L'Anglais est attristé par sa bible; ses évêques et ses lords lui défendent, depuis Locke, de s'occuper de logique. Dès qu'on lui parle de quelque découverte intéressante, de quelque théorie sublime, il vous répond: A quoi cela me servira-t-il aujourd'hui? Il lui faut une utilité pratique et dans la journée. Comprimés par la nécessité de travailler incessamment pour ne pas mourir de faim et manquer d'habits, les gens de la classe où l'on a de l'esprit n'ont pas une minute à donner aux arts; voilà de grands désavantages. Les jeunes gens d'Italie et d'Allemagne, au contraire, passent toute leur jeunesse à faire l'amour, et même ceux qui travaillent le plus sont peu gênés, si l'on compare leurs légères occupations qui ne s'étendent jamais au delà de l'avant-dîner, au dur et barbare labeur qui, grâce à l'aristocratie et à M. Pitt, pèse sur les pauvres Anglais pendant douze heures de la journée162. Mais l'Anglais est souverainement timide; c'est de cette triste qualité, fille de l'aristocratie et du puritanisme, que je vois naître en grande partie son amour pour la musique. La crainte de s'exposer au ridicule (to expose oneself) fait qu'un jeune Anglais ne parle jamais de ses émotions. Cette discrétion, commandée par un amour-propre bien entendu, tourne au profit de la musique; il la prend pour confidente et souvent pour expression de ses sentiments les plus intimes.

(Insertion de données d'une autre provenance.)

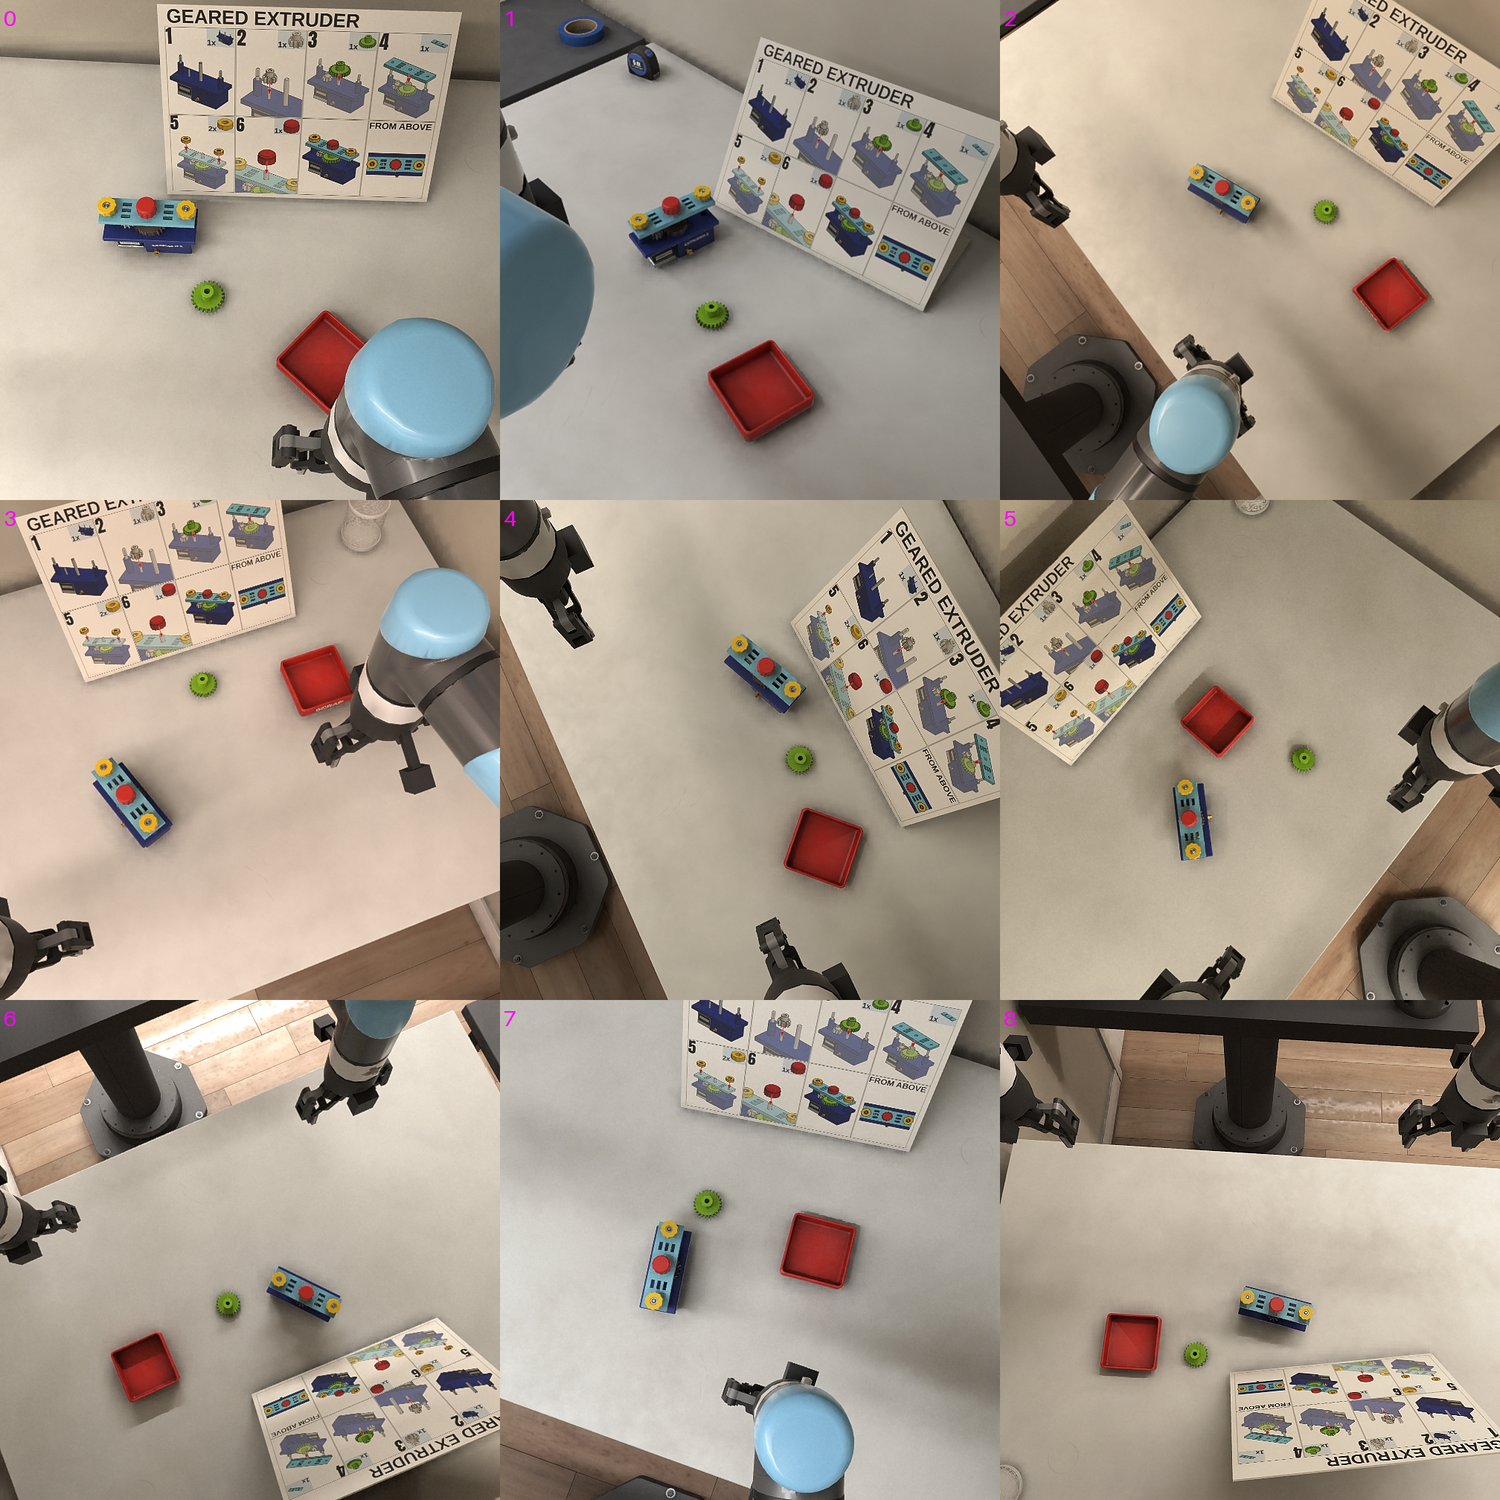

Il suffit de voir le Beggars opéra ou d'entendre chanter miss Stephens ou le célèbre Thomas Moore, pour reconnaître que l'Anglais a en soi une veine très considérable de sensibilité et d'amour pour la musique. Cette disposition est, ce me semble, plus marquée en Écosse; c'est que l'Écossais a bien plus d'imagination; c'est qu'il y a dans ce pays la longue inaction des soirées d'hiver.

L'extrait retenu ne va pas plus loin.